When exported ore or concentrate is refined elsewhere, a portion of the finished product returns to Africa for use. The same material that was sold at a lower value now enters the continent at a much higher price. Minerals exported in raw or semi-processed form reappear as finished products, priced according to their importance in downstream markets. In many cases, the institutions that extract and export the raw materials are also positioned to carry out refining and midstream processing outside Africa. They acquire the resource at a lower value, increase its worth through processing, and reintroduce it into the market at a higher price. As a result, the economic return generated from these materials is largely realized outside the point of extraction. At the same time, the environmental and operational burdens associated with mining and concentration — including waste generation, tailings management, and local impacts — remain at the source. This creates an imbalance in which physical and environmental costs are retained locally, while a significant share of the economic value is realized elsewhere.

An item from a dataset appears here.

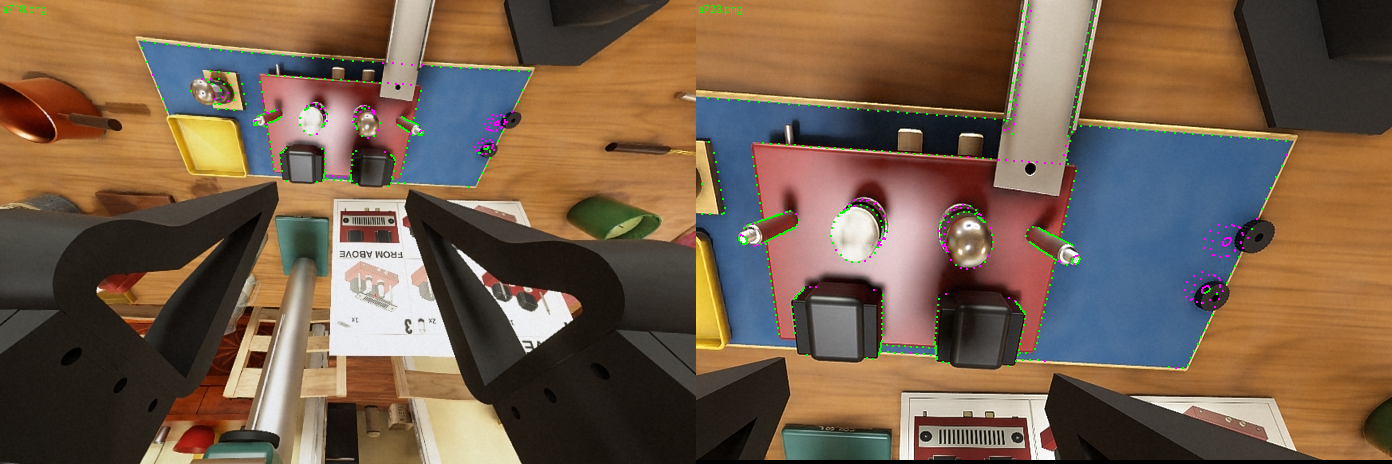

Refining creates the bulk of the value associated with minerals and shapes the structure of industrial activity around them. Once refining capacity is established, related industries begin to cluster nearby. Activities such as alloy production, component manufacturing, and specialized processing develop alongside refining operations. Over time, this leads to the formation of integrated supply chains, where infrastructure, technical expertise, and market access reinforce one another. In this way, processing does not only transform materials — it anchors industrial ecosystems.
Africa increasingly functions as both a starting point and an end-market within the minerals economy. Demand for metals is expanding across the continent, driven by infrastructure development, electrification, and emerging manufacturing. In the absence of local refining capacity, this demand is met through imports of refined materials. The refining gap is not limited to physical infrastructure, but reflects a broader absence of accumulated knowledge, operational experience, and integrated industrial networks. These capabilities develop over time and reinforce one another, making refining capacity difficult to establish and time-consuming.
The conditions surrounding minerals refining are beginning to change. Across resource-rich economies, policy direction is shifting toward domestic processing, export models are being reconsidered, and the economics of refining are becoming increasingly viable. In this context, the development of domestic refining capacity alters the structure of trade. Resources are no longer exported solely as low-value inputs, but can be processed in situ and sold at full market value. In this way, value is not only captured within the system, but no longer purchased from outside the continent.